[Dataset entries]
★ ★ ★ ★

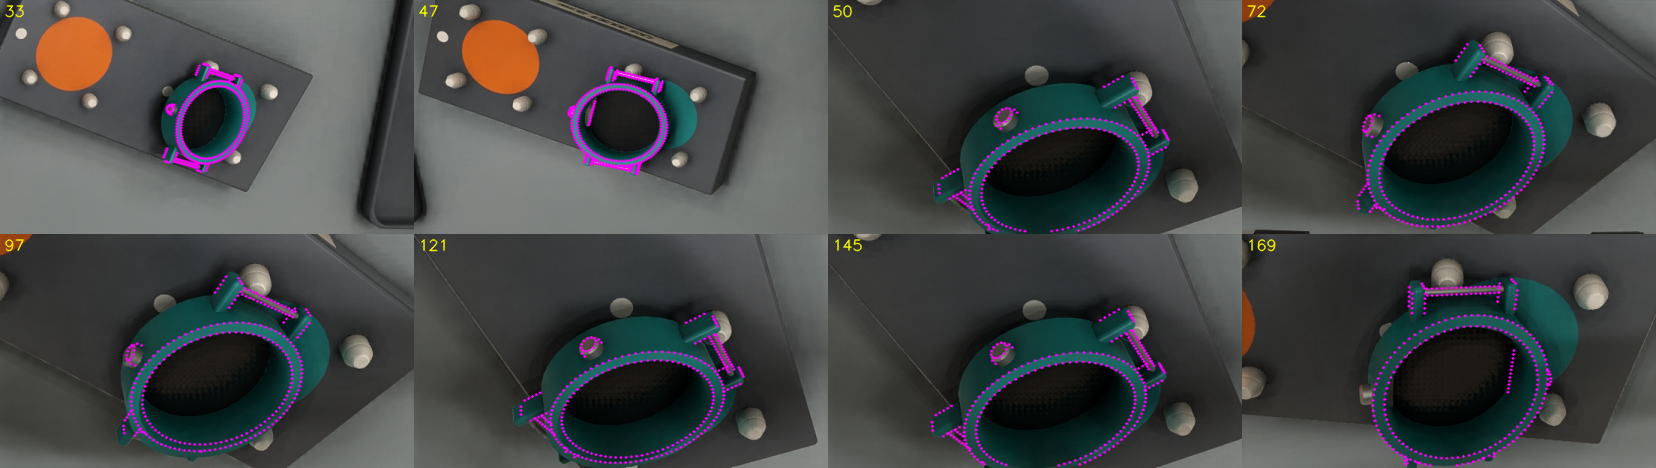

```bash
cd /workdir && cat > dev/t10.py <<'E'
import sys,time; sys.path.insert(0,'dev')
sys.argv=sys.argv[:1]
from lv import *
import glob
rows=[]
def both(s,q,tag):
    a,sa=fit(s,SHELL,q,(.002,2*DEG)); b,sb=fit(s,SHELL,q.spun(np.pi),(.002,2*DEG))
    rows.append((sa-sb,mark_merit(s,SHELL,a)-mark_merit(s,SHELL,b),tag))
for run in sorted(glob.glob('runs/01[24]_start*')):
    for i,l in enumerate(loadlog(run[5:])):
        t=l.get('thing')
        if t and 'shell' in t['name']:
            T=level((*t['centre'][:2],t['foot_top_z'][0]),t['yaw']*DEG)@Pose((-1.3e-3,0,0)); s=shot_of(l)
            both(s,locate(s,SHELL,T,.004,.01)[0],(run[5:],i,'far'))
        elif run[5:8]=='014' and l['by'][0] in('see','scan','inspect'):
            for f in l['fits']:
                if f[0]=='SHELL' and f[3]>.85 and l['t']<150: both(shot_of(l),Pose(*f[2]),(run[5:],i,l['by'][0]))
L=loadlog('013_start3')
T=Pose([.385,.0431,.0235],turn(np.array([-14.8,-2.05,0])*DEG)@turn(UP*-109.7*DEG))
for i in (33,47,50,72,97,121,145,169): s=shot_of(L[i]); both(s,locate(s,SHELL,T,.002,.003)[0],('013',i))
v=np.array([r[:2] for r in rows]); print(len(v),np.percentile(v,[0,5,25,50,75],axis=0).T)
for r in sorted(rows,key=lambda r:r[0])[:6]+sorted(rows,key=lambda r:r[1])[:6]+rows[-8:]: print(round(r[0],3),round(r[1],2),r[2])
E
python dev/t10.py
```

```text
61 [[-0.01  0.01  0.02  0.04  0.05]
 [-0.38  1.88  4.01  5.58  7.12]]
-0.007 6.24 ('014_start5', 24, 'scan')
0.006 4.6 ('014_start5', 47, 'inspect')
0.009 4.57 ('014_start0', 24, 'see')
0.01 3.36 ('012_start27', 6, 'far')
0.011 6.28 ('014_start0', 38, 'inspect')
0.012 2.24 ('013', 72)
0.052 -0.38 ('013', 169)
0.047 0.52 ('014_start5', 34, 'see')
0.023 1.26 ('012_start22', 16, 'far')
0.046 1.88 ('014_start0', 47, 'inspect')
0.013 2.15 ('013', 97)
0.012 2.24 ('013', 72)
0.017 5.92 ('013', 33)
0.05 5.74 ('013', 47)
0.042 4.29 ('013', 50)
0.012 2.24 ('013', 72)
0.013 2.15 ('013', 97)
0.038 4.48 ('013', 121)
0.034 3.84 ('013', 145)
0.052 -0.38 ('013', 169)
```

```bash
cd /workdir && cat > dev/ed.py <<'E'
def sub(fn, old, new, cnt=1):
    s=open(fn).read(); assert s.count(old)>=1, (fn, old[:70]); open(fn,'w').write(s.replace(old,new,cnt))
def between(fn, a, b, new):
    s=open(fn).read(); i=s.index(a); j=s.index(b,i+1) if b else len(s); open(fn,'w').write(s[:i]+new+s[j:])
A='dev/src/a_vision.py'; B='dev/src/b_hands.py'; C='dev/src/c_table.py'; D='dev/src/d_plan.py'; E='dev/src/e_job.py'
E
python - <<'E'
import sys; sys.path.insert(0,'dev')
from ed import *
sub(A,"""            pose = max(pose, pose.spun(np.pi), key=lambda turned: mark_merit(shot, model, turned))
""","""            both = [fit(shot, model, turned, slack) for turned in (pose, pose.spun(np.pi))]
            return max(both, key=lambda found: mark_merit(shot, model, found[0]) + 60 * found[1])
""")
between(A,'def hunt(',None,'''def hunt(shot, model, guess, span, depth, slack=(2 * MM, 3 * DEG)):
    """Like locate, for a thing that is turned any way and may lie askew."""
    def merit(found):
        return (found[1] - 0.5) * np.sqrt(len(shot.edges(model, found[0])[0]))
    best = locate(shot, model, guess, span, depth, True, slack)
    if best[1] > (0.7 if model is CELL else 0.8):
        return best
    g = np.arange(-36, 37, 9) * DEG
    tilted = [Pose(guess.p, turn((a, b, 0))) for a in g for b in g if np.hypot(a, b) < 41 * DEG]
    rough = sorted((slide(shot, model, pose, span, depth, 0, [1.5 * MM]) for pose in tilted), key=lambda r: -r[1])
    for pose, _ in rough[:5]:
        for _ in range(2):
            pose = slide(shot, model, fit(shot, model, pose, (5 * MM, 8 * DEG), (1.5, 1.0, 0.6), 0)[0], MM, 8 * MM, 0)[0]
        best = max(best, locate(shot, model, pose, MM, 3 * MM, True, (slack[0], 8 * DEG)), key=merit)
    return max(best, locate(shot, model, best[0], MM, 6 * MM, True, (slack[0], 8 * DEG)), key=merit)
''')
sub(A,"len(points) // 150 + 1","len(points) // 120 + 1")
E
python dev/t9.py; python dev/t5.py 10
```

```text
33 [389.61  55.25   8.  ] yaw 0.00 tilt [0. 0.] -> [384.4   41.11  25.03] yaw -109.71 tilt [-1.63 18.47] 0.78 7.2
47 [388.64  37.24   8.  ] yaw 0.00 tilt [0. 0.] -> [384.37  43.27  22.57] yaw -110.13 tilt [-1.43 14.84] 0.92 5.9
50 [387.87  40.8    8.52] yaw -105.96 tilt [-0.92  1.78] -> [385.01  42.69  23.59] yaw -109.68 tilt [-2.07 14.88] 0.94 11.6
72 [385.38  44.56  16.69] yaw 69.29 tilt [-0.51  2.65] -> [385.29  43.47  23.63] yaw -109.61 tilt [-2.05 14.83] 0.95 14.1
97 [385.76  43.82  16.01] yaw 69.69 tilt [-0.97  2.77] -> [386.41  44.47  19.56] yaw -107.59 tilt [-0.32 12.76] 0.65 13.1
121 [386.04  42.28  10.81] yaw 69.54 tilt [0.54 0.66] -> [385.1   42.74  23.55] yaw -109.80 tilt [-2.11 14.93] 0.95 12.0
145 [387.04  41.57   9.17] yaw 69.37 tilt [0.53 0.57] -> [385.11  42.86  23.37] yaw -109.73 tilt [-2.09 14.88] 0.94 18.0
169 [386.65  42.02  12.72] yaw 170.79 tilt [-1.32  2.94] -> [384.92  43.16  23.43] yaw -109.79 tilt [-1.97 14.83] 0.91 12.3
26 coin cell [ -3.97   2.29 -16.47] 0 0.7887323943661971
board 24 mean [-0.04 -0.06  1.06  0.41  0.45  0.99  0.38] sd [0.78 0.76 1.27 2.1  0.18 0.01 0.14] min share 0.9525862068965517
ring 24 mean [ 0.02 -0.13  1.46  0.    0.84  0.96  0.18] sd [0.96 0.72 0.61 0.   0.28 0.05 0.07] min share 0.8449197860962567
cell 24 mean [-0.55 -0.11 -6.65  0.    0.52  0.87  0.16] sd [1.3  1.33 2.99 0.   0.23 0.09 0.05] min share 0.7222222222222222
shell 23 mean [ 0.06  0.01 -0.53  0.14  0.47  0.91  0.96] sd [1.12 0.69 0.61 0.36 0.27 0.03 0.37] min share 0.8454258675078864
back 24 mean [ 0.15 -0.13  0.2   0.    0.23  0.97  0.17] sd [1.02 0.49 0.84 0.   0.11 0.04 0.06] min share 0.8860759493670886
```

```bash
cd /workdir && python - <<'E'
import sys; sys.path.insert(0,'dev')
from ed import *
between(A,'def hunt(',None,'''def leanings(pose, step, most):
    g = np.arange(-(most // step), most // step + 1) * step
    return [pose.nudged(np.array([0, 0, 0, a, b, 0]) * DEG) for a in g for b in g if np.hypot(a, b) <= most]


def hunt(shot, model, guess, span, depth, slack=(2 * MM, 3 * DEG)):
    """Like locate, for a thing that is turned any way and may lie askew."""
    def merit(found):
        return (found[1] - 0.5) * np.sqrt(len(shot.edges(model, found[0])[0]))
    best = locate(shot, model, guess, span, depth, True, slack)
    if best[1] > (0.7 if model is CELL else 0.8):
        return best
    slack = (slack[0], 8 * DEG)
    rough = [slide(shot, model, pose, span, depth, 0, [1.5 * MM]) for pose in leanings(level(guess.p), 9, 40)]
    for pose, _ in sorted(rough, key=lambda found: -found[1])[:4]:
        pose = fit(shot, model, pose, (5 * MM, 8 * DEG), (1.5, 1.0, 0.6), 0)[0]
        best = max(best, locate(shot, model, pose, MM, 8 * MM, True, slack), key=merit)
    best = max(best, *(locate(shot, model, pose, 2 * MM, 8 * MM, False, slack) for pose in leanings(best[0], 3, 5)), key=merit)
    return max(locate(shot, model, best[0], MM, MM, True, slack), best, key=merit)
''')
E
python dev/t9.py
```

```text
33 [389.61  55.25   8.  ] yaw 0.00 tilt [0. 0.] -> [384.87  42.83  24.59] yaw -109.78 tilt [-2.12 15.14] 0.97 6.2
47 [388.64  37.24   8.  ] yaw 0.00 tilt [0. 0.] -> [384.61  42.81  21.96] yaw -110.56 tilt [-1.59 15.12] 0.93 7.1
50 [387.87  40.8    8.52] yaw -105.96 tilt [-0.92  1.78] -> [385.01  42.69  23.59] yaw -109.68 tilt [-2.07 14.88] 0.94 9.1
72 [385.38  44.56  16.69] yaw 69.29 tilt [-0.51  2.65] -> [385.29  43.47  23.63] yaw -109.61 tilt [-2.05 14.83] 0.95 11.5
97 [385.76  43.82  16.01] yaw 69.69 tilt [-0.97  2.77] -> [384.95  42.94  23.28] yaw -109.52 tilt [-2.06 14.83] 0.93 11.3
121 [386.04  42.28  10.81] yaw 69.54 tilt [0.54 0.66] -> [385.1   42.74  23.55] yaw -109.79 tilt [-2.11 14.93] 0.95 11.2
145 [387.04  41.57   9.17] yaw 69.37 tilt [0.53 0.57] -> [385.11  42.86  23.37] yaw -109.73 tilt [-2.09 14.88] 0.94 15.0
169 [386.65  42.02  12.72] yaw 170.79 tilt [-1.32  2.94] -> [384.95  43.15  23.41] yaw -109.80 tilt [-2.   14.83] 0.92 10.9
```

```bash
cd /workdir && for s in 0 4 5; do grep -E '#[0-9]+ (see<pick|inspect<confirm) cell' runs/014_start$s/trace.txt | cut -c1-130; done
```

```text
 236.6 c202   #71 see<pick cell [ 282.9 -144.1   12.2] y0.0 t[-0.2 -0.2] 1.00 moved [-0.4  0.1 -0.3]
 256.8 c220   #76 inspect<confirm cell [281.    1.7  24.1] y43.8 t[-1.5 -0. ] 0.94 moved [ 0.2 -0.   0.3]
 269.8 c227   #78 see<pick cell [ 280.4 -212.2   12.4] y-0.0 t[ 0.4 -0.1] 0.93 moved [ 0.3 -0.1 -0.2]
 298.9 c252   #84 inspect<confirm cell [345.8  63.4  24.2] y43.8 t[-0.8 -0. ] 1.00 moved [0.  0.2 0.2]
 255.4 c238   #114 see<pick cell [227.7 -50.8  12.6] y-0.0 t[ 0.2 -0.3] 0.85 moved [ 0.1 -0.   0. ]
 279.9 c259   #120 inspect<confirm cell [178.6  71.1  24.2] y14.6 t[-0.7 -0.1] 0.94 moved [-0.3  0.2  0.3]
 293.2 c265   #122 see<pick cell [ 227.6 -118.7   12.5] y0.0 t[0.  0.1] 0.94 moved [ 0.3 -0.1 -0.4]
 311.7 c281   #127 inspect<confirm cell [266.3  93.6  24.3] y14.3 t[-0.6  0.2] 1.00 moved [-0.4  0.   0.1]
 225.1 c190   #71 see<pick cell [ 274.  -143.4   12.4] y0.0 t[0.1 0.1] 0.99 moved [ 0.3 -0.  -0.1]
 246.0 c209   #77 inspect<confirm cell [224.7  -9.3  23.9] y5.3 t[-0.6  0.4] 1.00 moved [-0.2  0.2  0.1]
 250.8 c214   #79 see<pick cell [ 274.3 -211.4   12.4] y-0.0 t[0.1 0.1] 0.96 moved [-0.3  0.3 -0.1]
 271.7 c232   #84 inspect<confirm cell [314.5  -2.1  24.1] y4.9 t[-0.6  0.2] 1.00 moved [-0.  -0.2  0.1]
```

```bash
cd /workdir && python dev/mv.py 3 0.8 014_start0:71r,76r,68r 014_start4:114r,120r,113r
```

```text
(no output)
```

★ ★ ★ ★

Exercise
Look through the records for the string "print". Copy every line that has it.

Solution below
v=np.array([r[:2] for r in rows]); print(len(v),np.percentile(v,[0,5,25,50,75],axis=0).T)
for r in sorted(rows,key=lambda r:r[0])[:6]+sorted(rows,key=lambda r:r[1])[:6]+rows[-8:]: print(round(r[0],3),round(r[1],2),r[2])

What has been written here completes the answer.